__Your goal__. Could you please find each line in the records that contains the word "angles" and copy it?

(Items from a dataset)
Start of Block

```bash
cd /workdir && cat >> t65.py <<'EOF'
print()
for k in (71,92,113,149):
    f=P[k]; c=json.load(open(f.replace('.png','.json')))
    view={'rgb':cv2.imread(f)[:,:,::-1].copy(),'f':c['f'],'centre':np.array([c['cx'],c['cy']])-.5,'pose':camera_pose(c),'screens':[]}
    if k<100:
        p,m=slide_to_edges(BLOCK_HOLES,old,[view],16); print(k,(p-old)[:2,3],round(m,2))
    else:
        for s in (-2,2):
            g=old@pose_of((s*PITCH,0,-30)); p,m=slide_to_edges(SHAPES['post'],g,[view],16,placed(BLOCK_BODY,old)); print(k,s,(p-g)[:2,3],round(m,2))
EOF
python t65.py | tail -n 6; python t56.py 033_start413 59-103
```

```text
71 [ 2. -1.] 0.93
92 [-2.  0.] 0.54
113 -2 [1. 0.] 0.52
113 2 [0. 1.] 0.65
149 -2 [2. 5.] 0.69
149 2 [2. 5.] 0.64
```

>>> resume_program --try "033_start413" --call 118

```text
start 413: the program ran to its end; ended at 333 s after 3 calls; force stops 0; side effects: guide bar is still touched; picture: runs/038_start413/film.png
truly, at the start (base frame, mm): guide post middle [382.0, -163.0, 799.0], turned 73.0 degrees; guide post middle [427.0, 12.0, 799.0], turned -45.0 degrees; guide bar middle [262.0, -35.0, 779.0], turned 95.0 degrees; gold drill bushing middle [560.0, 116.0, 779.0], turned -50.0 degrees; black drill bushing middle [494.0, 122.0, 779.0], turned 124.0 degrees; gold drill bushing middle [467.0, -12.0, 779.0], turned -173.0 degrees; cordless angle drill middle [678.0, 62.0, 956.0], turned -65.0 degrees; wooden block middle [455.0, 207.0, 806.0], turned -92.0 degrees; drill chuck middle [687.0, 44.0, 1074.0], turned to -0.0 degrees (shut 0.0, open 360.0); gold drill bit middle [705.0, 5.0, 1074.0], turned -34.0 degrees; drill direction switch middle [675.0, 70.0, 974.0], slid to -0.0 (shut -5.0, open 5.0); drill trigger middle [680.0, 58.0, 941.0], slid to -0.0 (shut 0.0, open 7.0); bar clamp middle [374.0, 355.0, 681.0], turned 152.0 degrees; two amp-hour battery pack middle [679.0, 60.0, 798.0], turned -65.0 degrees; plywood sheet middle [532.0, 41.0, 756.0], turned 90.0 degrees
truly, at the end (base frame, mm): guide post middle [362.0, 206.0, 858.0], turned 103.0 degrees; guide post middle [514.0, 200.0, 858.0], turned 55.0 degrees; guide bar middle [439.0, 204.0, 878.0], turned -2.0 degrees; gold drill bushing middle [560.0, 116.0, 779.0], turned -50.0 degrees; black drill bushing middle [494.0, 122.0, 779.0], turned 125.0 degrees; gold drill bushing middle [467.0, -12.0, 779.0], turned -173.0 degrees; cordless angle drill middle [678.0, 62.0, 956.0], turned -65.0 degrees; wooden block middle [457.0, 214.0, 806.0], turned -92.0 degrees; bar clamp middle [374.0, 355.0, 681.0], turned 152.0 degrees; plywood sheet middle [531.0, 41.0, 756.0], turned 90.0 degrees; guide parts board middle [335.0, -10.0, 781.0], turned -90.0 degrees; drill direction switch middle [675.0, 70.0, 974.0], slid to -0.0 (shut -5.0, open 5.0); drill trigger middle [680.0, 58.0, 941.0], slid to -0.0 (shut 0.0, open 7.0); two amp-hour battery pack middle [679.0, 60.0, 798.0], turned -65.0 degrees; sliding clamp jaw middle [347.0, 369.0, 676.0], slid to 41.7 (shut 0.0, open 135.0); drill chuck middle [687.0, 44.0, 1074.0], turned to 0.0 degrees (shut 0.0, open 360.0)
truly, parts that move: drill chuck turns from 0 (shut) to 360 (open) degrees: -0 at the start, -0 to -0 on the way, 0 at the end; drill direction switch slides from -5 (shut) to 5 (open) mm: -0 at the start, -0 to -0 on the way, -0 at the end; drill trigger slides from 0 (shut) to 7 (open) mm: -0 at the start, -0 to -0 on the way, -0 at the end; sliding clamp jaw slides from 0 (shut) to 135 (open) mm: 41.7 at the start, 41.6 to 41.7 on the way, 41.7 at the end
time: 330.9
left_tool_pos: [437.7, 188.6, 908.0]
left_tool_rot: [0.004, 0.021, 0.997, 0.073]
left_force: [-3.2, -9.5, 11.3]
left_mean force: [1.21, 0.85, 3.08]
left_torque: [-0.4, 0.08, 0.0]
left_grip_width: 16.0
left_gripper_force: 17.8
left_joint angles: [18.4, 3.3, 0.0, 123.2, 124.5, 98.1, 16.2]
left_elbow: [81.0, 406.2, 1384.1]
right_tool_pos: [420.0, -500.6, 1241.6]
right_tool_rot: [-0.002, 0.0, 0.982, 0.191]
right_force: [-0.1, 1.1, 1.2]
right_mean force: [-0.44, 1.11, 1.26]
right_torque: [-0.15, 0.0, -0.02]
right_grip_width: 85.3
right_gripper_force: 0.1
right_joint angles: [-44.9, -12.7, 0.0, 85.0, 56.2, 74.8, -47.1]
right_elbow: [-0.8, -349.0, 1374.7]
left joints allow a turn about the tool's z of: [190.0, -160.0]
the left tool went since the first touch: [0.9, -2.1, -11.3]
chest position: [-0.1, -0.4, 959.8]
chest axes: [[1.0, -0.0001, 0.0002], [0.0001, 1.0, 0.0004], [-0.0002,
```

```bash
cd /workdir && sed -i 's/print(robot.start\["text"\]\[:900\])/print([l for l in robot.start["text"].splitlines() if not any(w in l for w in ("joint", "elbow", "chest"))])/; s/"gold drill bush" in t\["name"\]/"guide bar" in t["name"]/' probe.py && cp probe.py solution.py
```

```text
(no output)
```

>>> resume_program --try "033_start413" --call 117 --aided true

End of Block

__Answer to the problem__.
left_joint angles: [18.4, 3.3, 0.0, 123.2, 124.5, 98.1, 16.2]
right_joint angles: [-44.9, -12.7, 0.0, 85.0, 56.2, 74.8, -47.1]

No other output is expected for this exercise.